Above all this is the stage where you read aloud. If you do not read your work out loud and you take only one thing away from this essay, please make it starting to read your stuff out loud. You will catch errors and repeated words. More importantly, you will catch infelicities and ungraceful sounds.
And this is how you know you are done. Once you have done this once, perhaps more depending on your degree of perfectionism, the story is ready to have a cover letter attached and to go out into the world. Celebrate briefly, then go work on a new piece.
Learning to Trust Yourself as an Editor
Part of being a writer is the act of writing, letting the words flow out onto the page. It’s a joyful part when the words are coming fast and quick and wonderful.
Another part is the act of rewriting, taking the results of that flow and turning them into a wonderful writing. If you know that you can do this, it helps with the act of writing, because you’re not worrying about whether what you’re writing is good or not. You know that what matters is producing the words, because you can trust yourself to make them better.
If you have a lump of words, you can always turn them into something, even if it takes resorting to outrageously and wonderfully experimental techniques like a cut-up in the mode of William S. Burroughs. With a blank page, your options are considerably more limited.
Once you learn to trust your editing skills, worrying about the writing’s quality will not impede the flow — at least as much, given that we are all a bit insecure. Think of trapeze artists – if you can trust the safety net that editing will provide you, you will be able to take the risks necessary to learn how to execute amazing aerial maneuvers in your writing.
How do you learn to trust yourself as an editor?
Read widely both in and out of the field, and read at least one classic for every piece of trash.
Read what people say about the field and writing in general. Are there writers you like? They may well have written about their process, which you can usually find via their website.
Have some notion in your head of what writing is supposed to do. Teaching classes is a pretty good way to acquire this. So is thinking hard about it and writing essays. One of the best essays I know on the subject is George Orwell’s “Politics and the English Language.”

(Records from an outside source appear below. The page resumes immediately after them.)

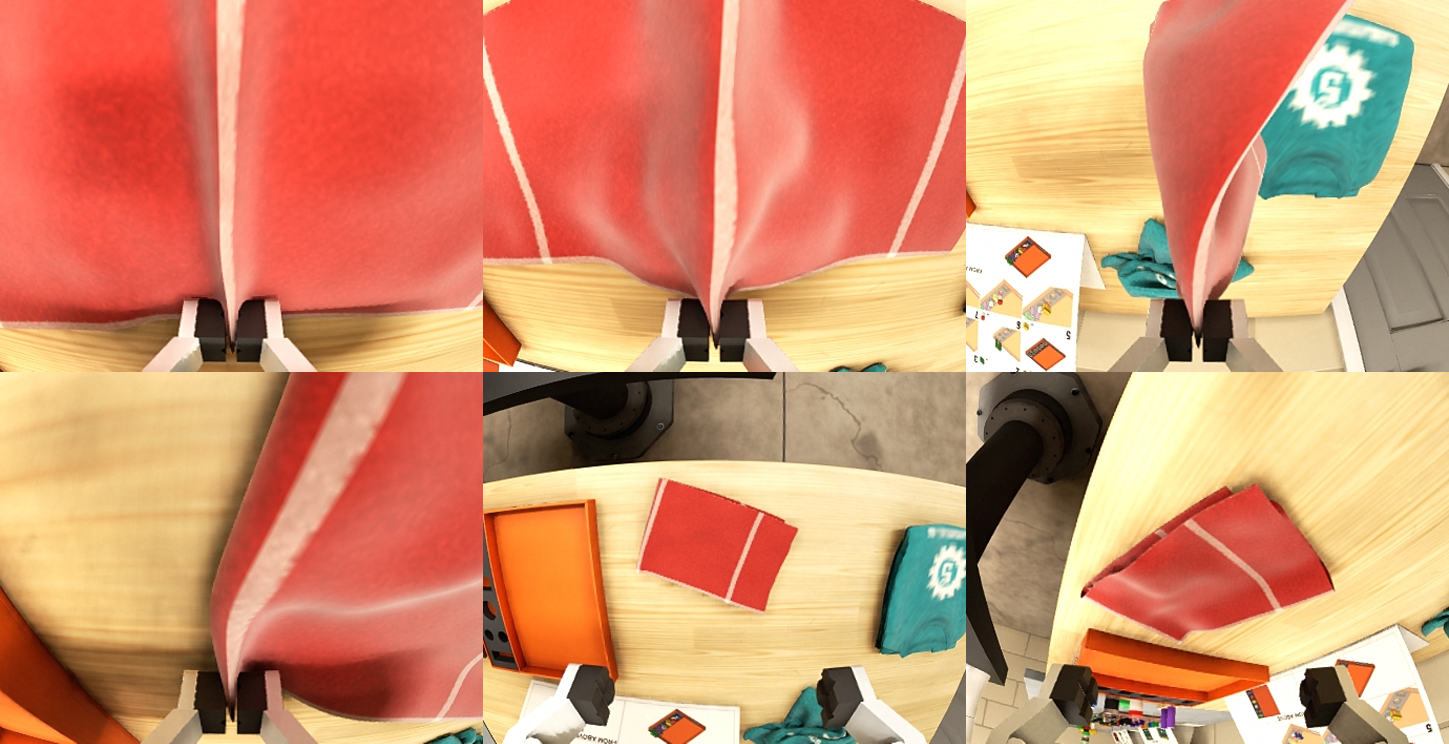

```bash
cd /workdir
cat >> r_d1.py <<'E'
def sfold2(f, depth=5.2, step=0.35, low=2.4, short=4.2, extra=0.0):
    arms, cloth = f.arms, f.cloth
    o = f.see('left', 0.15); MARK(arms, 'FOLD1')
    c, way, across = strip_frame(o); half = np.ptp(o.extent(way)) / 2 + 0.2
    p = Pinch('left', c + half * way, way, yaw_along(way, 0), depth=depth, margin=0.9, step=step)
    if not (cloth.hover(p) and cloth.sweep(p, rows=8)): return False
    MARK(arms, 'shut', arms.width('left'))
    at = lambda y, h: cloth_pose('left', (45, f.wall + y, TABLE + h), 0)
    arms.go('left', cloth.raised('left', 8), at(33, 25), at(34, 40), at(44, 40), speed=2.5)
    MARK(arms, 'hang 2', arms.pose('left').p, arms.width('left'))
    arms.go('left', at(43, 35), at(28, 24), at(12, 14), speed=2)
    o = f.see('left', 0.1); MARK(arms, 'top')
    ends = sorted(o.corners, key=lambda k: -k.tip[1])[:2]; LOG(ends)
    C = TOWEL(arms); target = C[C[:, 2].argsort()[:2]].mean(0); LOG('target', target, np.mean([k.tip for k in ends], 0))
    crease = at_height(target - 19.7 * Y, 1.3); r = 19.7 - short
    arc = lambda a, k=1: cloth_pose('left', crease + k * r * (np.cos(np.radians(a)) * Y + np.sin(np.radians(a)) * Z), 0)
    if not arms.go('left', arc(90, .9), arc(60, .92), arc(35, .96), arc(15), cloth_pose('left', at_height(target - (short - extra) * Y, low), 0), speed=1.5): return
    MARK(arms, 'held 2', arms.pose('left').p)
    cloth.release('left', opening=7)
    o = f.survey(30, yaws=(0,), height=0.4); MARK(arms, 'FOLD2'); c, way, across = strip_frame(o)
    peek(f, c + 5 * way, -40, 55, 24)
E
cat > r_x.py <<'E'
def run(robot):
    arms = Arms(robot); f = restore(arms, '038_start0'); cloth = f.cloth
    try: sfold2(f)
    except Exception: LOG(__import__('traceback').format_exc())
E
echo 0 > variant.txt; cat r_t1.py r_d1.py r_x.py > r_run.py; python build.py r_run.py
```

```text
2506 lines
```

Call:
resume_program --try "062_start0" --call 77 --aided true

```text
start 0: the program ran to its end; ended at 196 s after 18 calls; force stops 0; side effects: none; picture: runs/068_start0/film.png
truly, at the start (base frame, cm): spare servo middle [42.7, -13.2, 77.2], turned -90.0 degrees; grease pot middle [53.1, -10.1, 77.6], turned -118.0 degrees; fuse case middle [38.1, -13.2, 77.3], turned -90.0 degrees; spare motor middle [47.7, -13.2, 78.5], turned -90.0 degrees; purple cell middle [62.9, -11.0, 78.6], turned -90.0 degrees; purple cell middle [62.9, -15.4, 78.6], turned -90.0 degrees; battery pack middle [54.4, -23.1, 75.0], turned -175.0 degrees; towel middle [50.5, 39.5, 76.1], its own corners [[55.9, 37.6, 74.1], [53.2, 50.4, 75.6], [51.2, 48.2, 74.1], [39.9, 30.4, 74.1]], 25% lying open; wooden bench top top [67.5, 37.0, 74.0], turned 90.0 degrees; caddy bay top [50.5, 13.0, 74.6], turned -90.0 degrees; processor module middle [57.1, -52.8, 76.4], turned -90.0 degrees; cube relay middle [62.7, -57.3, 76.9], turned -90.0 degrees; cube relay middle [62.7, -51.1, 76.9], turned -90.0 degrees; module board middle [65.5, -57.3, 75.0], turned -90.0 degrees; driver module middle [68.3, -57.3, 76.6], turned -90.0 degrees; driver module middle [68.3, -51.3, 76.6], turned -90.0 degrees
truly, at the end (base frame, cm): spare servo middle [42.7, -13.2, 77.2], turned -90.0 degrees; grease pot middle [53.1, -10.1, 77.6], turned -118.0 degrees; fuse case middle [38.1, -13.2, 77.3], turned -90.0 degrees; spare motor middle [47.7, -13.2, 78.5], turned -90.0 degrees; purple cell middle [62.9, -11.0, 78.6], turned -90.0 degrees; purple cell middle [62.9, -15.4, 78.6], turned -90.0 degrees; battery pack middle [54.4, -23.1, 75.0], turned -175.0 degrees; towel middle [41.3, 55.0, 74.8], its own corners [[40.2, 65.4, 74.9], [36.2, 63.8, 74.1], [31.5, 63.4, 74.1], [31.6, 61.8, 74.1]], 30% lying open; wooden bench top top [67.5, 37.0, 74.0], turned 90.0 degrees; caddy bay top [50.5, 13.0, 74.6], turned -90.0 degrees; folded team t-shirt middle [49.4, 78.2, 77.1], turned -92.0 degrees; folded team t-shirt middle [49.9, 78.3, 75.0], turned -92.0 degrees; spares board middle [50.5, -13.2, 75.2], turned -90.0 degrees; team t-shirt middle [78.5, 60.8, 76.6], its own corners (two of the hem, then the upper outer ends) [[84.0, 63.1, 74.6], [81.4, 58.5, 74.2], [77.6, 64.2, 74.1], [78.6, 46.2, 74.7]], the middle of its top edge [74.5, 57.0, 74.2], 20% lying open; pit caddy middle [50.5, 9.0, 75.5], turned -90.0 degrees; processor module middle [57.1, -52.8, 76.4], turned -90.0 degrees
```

Your Writing Group and the Revision Process
Your writing group — or your group of beta readers — is a huge asset when working with a piece. You will want different kinds of feedback from them depending on what stage the manuscript is at, so let them know: are you looking at the big picture or is the piece about to go out and you just need copyedits and minor tweaks.
You do not have to take every piece of feedback that is given you, particularly if you don’t think the person understood what you were trying to do with the story. I have found that if everyone is pointing to the same thing about a story, it is indeed broken at that spot, but usually none of the suggested fixes will work and I will need to go off, think hard about it, and come up with something that works.
I feel that one learns more from critiquing than by being critiqued, overall, and so participating in a writing group is part of that learning to trust your internal editor.
Letting Go
Sending a story out into the world can be hard, particularly if you’re not sure that it’s ready. But you must. Sending pieces out and getting feedback, even when it’s a simple yes/no, is part of being a writer. Stories sitting on your hard drive do no one any good, particularly you. Good luck!